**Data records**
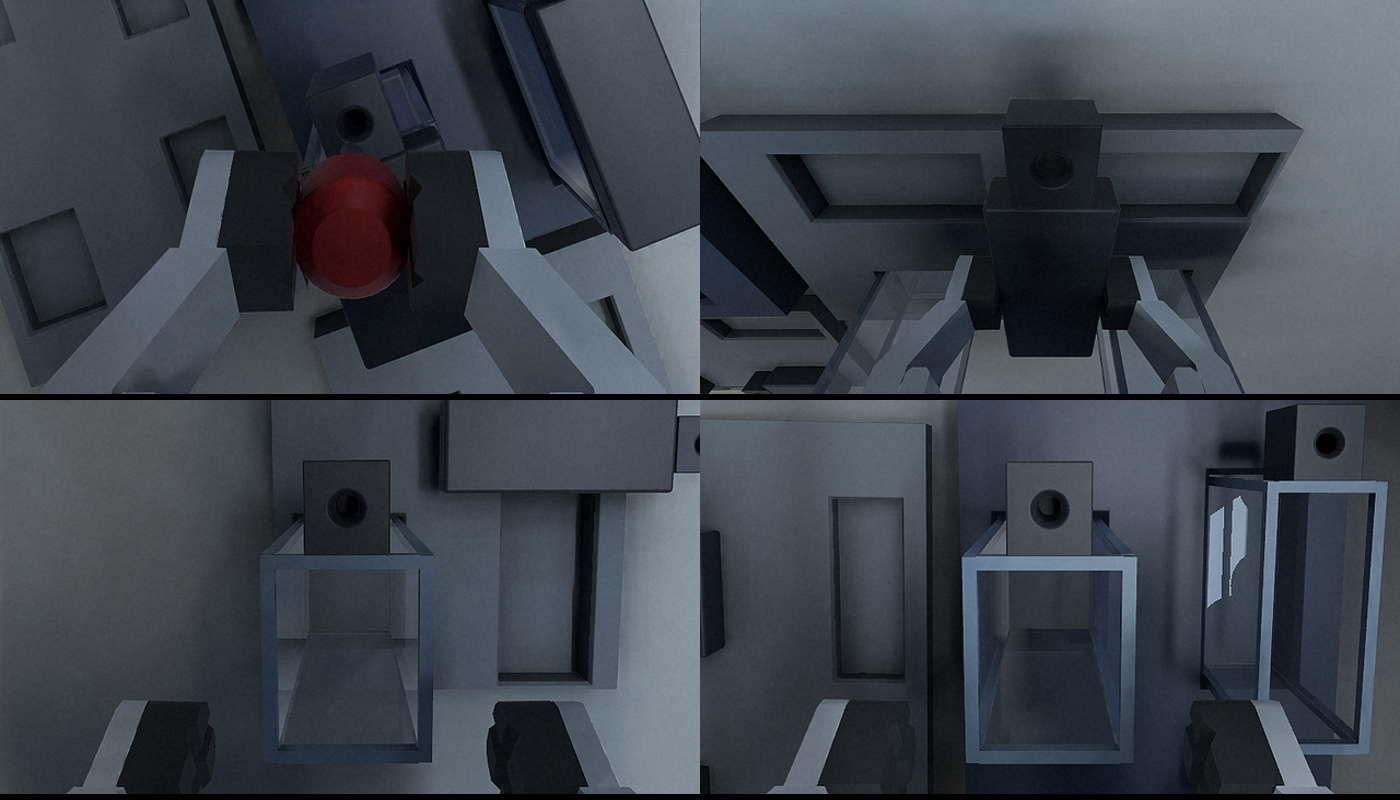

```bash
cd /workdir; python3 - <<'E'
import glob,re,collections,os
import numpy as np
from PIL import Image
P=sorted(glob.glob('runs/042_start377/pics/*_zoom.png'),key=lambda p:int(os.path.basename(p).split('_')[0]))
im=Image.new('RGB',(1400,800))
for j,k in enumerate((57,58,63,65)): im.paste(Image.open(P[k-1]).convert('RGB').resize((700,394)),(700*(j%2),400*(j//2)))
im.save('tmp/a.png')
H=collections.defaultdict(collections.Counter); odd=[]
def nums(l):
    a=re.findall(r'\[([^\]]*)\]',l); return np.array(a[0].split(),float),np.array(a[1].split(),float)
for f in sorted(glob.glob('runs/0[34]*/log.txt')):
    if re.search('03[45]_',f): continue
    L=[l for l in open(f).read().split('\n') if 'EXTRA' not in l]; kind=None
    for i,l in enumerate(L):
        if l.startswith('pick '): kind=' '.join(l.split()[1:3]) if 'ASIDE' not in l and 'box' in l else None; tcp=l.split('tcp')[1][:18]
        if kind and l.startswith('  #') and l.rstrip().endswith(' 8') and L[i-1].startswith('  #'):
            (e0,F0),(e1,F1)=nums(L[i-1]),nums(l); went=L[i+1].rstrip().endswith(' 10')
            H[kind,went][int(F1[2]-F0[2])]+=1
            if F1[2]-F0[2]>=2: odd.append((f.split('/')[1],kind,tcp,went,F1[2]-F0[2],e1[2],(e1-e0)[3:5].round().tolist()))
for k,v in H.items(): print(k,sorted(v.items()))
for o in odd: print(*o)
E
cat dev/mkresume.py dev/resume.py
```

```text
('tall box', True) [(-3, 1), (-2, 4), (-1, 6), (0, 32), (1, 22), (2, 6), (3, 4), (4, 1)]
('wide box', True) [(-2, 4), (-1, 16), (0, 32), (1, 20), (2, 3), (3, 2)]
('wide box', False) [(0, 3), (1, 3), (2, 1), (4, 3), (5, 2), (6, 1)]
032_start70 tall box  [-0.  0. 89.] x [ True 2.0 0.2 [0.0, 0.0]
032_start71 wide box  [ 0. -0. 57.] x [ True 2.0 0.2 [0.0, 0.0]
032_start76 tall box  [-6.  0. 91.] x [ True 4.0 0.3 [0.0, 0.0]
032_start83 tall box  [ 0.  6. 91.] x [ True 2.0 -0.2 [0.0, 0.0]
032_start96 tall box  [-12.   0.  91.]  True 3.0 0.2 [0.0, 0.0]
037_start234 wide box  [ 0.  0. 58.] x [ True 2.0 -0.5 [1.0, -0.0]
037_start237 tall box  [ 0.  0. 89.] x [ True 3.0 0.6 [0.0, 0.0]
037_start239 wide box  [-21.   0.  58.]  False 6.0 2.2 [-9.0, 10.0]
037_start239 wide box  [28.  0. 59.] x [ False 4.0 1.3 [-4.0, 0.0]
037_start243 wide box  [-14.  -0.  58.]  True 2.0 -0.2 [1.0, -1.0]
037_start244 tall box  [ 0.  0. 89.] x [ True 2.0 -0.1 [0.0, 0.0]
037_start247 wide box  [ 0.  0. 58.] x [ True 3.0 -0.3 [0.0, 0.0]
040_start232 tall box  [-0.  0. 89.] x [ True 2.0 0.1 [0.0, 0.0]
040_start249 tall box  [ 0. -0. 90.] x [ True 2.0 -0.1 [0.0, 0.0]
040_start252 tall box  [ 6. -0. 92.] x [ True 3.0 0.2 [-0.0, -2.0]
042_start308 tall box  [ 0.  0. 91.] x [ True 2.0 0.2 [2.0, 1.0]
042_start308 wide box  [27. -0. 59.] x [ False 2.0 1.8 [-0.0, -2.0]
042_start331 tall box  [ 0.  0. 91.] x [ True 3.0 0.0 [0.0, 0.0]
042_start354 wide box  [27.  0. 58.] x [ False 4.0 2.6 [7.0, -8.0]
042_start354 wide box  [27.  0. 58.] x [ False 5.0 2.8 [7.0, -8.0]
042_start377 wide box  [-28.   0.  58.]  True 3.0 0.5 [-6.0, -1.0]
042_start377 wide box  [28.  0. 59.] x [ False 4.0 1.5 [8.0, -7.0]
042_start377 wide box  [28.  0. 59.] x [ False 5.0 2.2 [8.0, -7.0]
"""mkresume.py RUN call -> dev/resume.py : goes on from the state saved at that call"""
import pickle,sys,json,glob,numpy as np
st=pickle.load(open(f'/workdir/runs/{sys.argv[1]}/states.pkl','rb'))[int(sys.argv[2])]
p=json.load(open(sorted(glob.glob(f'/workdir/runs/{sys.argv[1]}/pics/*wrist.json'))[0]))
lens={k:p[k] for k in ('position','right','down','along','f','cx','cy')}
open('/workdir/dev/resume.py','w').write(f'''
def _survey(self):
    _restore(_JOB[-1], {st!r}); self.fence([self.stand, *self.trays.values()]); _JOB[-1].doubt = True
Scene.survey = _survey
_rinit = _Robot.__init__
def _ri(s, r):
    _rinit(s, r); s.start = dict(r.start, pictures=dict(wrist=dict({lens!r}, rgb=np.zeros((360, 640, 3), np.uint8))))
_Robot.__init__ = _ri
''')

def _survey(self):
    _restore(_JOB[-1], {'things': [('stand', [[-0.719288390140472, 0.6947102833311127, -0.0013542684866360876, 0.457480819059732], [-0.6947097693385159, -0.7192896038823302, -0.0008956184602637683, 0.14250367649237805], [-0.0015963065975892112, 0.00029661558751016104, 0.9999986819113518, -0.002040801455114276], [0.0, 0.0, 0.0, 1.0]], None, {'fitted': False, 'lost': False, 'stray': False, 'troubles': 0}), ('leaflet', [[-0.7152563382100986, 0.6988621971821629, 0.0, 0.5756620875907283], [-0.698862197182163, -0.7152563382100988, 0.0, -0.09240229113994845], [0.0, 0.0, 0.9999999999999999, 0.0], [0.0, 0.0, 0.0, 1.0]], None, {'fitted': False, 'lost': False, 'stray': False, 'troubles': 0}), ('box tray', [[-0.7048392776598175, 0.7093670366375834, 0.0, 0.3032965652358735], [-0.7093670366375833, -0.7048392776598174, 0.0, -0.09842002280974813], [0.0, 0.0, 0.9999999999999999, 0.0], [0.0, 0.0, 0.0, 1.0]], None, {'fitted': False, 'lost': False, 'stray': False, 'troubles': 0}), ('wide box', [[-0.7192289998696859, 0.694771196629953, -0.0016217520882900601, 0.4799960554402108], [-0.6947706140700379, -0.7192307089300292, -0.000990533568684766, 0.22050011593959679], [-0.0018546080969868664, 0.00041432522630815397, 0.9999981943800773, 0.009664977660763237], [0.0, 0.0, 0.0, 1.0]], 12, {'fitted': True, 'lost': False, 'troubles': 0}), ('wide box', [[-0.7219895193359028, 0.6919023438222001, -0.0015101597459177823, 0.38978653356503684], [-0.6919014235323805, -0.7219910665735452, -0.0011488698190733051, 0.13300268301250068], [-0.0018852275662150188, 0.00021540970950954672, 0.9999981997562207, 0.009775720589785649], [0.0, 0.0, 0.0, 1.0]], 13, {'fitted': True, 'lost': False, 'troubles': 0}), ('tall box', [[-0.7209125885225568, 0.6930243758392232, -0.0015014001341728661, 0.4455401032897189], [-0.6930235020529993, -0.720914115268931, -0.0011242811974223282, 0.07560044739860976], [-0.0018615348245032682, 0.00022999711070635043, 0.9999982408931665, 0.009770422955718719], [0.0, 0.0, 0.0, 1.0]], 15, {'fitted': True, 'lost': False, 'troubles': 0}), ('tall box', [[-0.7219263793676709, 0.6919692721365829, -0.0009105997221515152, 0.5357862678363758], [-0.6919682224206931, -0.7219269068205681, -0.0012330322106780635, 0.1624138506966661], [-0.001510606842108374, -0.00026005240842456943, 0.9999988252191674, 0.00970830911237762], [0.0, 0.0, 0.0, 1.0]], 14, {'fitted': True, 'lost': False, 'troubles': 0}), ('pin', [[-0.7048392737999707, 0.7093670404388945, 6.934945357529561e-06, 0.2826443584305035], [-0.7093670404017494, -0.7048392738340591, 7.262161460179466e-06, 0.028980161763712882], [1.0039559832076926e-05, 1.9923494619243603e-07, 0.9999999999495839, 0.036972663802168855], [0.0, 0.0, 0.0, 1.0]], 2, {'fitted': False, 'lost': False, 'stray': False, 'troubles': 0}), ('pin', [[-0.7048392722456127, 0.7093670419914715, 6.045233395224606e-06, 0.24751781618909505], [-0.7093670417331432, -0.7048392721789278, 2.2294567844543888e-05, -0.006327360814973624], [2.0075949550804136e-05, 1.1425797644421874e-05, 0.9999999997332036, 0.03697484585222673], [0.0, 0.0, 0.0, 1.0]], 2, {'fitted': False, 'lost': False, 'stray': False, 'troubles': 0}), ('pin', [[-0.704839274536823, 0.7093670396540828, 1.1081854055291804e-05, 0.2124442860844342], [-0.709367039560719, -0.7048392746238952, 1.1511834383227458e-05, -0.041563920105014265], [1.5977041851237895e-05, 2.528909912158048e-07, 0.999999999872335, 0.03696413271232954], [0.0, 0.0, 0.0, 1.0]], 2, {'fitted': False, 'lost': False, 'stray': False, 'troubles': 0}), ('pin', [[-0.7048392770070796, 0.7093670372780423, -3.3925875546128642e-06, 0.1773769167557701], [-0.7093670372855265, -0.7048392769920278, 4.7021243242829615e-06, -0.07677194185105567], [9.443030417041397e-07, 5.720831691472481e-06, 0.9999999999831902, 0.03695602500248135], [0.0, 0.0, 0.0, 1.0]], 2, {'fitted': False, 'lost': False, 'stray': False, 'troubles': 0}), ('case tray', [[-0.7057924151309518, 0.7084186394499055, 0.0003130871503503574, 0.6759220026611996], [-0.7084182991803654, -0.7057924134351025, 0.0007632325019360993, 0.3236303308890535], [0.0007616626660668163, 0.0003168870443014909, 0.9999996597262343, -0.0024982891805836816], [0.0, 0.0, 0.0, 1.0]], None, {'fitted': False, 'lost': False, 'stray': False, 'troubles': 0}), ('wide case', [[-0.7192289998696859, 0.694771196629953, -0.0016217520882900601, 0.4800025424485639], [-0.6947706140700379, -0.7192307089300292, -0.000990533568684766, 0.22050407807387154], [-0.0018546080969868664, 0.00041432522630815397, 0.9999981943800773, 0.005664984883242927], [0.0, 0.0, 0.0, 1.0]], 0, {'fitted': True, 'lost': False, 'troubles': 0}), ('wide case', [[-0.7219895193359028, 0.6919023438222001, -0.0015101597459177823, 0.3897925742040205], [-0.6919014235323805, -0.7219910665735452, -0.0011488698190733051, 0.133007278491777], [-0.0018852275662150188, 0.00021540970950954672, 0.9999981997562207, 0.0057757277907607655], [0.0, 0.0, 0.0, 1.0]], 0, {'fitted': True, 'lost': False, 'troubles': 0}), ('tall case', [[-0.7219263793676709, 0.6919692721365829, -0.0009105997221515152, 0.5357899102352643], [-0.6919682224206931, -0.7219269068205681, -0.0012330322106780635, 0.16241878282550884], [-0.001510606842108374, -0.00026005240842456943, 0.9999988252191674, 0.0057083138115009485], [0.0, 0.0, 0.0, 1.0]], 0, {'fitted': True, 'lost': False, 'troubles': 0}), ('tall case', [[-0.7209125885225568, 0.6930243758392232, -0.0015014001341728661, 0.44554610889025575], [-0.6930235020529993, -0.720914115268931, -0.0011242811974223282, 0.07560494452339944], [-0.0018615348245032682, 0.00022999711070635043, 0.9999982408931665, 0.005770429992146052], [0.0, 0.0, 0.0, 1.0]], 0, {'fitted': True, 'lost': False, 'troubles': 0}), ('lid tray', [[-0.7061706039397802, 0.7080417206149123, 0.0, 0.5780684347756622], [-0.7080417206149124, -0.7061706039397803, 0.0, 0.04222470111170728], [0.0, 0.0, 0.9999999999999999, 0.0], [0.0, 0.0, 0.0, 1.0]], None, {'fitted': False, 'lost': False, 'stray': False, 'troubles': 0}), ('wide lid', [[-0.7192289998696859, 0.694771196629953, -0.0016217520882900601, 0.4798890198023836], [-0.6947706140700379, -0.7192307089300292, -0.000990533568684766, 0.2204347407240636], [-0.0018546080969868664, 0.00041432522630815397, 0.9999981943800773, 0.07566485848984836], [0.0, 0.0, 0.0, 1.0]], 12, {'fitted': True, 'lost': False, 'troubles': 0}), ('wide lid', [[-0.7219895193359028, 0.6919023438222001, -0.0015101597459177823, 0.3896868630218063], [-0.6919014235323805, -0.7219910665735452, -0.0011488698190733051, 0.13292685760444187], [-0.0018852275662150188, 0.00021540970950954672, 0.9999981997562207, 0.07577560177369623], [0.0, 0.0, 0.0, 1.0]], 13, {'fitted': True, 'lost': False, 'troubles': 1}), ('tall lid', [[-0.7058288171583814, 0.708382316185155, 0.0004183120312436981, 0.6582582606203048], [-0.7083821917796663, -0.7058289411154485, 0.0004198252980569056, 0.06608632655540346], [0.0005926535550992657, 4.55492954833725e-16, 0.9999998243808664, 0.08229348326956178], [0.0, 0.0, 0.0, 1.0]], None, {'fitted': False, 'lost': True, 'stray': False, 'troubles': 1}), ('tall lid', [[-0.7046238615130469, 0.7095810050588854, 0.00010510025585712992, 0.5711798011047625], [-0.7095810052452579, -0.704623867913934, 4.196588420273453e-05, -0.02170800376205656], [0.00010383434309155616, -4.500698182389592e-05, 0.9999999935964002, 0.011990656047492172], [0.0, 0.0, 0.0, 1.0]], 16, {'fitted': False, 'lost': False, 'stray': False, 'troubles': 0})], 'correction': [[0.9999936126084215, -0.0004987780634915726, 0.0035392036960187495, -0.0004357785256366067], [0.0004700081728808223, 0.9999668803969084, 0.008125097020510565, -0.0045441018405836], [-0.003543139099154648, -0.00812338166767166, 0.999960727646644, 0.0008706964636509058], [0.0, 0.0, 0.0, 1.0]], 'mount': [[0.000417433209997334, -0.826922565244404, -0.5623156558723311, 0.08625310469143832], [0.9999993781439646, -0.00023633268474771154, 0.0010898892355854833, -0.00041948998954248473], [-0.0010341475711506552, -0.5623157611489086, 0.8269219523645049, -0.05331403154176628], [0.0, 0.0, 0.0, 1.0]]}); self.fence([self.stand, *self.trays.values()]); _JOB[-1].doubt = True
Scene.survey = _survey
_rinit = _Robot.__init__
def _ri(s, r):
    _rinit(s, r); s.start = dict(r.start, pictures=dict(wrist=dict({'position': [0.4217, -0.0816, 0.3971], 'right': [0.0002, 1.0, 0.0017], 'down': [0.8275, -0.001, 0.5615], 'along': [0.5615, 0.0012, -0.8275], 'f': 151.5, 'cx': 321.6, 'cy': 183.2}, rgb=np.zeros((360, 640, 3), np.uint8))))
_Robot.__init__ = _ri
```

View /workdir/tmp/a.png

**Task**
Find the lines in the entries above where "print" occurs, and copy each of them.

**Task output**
for k,v in H.items(): print(k,sorted(v.items()))
for o in odd: print(*o)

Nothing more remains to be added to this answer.